A long time ago I made a similar correction and was generally derided as a pedant.

I believe that they reflect fundamental misunderstandings and it is helpful to clarify them.
 
[ QUOTE ]

To be helpful I will try to translate this into standard units so that others can perhaps follow:

"They draw 15A and take 4 hours to produce 1 litre, i.e. consuming 60Ah. To replace this with an alternator delivering 40A will take 90 minutes."

Apologies if I appear overly pedantic, but there are sound reasons for adopting unambiguous international measurement units to describe physical phenomena, and introducing fictitious units such as "amps per hour" helps nobody.

[/ QUOTE ]

Supported!

Perhaps it's time for someone with time and interest to produce a list of "proper" units.

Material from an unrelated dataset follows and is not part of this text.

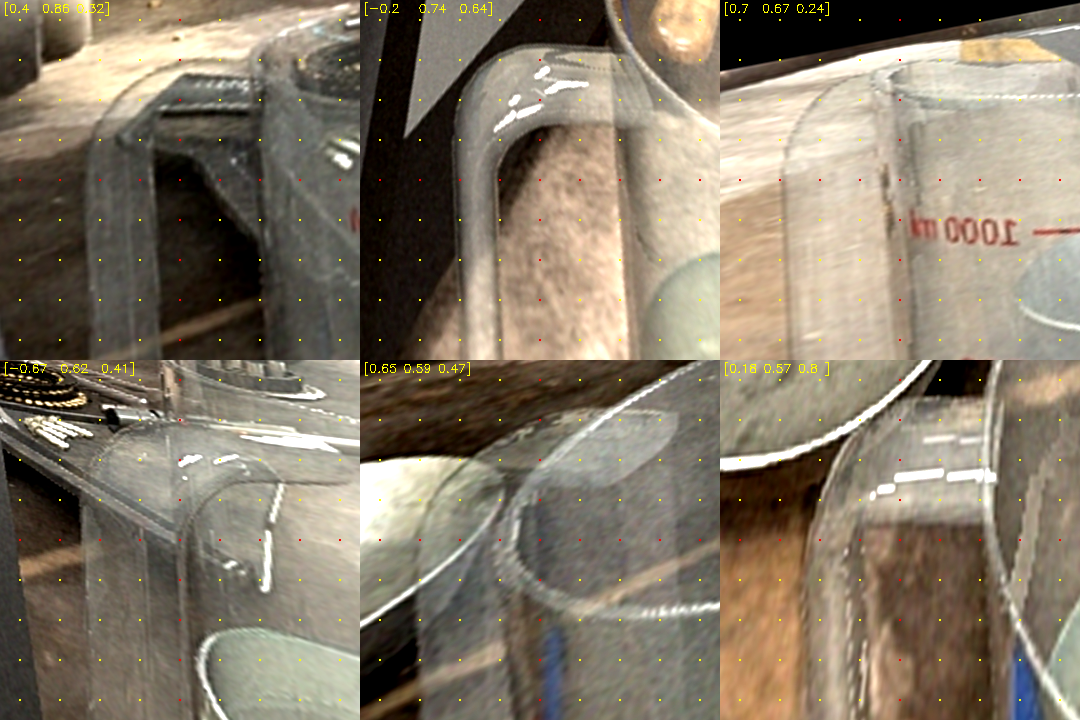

We recently had EPIRBS transmitting in Hz.
 
While the pedants are right, don't lose sight of the perfectly acceptable description of batteries as storing so many amp-hours and we have all seen mAh on rechargeable batteries.

Try a variant.

Yes. They will take about 15Ah from a battery which equates to about 60Ah per litre made. That's about 90mins running to recharge if you have a decent alternator with a Sterling or adverc attached.

Makes sense to me, I often think in terms of Ah taken from battery capacity and its a pretty standard way of computing battery needs when setting up or adding new equipment.

Fireproof suit now donned:-)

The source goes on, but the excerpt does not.